I woke up the other morning to sunlight peeking into my bedroom through the slender space between the curtains and the window frames. As I pulled back the curtains, my room flooded with warm, comforting light. I scanned the yard and took in the fallen leaves that have carpeted the thirsty earth, the stack of firewood that awaits fast approaching colder days, and the abundance of slowly ripening lemons that weigh down young, slender branches. It’s a beautiful fall day, I thought to myself, and I felt happy and grateful.
Today, however, I’m navigating a loss that has me sitting with grief, sadness, confusion, uncertainty, and other complex emotions. In the midst of this cloud, I pause, take a few deep breaths, and reflect on all that I have and will continue to learn from this experience. Though the journey to this moment has been at times tumultuous, I see far more beauty in the experience, especially as I reflect on all of the ways in which I’ve grown. When I step back from what I’m feeling right now and take in the entirety of the experience rather than only observe select frames, I’m able to see the deeper meaning in all of it. It’s through this connection with meaning that I’m able to experience some happiness even amidst the pain.
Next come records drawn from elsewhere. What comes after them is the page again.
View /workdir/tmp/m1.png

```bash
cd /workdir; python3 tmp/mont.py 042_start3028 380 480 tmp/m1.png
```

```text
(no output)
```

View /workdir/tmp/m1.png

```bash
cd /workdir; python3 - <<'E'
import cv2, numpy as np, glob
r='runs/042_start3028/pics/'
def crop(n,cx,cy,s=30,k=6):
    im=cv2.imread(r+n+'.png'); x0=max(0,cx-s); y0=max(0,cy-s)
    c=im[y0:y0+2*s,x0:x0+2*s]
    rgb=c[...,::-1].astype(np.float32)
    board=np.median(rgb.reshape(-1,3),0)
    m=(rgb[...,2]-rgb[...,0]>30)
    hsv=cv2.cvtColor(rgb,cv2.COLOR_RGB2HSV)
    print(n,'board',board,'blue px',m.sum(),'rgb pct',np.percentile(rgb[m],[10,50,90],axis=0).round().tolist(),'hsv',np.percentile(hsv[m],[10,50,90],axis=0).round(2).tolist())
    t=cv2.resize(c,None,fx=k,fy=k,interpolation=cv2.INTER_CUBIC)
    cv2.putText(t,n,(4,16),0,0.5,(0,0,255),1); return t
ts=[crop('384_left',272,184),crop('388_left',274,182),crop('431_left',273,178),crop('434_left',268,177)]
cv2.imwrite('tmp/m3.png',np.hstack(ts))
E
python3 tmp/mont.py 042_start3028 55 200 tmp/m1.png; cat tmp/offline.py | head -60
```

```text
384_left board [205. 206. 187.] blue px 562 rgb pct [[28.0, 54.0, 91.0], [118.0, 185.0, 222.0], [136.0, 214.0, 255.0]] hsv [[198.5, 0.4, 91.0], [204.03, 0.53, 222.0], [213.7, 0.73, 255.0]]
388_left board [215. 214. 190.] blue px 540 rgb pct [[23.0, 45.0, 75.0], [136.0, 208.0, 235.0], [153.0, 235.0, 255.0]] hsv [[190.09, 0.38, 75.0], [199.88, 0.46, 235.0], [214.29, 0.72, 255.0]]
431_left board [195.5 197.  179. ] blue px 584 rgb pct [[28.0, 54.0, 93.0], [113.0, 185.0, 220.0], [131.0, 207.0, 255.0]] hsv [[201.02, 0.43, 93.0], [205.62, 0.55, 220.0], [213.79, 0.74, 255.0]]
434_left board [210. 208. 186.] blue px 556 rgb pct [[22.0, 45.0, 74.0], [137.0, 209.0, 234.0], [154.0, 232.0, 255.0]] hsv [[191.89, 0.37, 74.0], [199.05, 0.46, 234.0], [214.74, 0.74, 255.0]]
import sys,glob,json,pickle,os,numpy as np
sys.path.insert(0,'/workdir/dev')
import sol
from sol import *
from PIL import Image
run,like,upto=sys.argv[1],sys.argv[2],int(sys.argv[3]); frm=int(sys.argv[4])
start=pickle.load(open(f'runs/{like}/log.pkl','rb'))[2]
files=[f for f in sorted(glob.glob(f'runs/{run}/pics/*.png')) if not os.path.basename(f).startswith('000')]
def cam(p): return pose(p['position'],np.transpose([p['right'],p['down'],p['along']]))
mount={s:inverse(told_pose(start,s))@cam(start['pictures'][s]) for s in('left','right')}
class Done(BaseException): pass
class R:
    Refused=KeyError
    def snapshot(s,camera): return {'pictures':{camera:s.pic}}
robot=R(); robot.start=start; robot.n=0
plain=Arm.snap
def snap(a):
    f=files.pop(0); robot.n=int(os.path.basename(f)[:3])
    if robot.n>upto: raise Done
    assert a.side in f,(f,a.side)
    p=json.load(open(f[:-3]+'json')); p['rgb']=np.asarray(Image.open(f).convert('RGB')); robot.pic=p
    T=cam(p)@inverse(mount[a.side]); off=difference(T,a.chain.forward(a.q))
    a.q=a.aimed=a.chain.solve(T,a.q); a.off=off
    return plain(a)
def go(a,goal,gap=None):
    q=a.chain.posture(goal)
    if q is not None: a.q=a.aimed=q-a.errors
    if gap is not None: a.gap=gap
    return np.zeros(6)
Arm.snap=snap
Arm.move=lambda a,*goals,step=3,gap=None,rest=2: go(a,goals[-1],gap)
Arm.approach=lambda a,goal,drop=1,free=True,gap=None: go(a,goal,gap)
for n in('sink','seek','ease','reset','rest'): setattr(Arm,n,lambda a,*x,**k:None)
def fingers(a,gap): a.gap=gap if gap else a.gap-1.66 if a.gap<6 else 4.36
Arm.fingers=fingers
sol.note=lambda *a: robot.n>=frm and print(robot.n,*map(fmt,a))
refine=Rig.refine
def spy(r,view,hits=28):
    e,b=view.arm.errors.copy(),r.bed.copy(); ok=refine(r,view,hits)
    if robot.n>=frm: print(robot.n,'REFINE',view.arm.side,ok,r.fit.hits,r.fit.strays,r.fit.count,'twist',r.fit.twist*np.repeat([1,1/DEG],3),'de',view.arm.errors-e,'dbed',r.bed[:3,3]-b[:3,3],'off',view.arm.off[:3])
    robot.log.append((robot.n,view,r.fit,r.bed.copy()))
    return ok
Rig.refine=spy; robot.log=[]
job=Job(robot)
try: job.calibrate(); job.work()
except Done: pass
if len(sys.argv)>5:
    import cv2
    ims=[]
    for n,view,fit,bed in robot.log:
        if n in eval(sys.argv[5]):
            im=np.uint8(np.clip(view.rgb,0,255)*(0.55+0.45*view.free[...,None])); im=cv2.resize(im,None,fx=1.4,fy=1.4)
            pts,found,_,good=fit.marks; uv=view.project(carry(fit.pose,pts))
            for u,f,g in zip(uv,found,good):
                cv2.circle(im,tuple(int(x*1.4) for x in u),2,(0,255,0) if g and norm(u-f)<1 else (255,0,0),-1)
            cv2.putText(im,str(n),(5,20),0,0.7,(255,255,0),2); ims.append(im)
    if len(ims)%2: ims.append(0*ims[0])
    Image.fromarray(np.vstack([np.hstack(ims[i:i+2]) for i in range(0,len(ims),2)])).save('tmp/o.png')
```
“There’s nothing in the world, I venture to say, that would so effectively help one to survive even the worst conditions as the knowledge that there is a meaning in one’s life.” —Victor Frankl
Here we have two very different scenarios—one in which I’m relishing the beauty of a particular moment, and another in which I’m finding my way forward through a difficult situation. These two examples could not be more diverse, and yet in each, I’m able to experience happiness. Although the feeling of happiness in the latter example is more difficult to hold onto as it’s competing with other feelings for my attention and energy, I still feel it—like an acorn that’s been planted and is courageously breaking through the earth, on its patient way to becoming a mighty oak.
How can happiness exist in both cases? And more importantly, what is happiness?
I recently began a year-long Certificate in Happiness Studies program through the Happiness Studies Academy, co-founded by Dr. Tal Ben-Shahar, who taught two of the most popular courses in Harvard’s history—Positive Psychology and The Psychology of Leadership. Before beginning the program I thought to myself, how much can there possibly be to learn about happiness? After all, can’t we simply distill happiness down to feeling joy or pleasure, and avoiding suffering? To the contrary, there is so much more to happiness, and I’m excited to explore and share it.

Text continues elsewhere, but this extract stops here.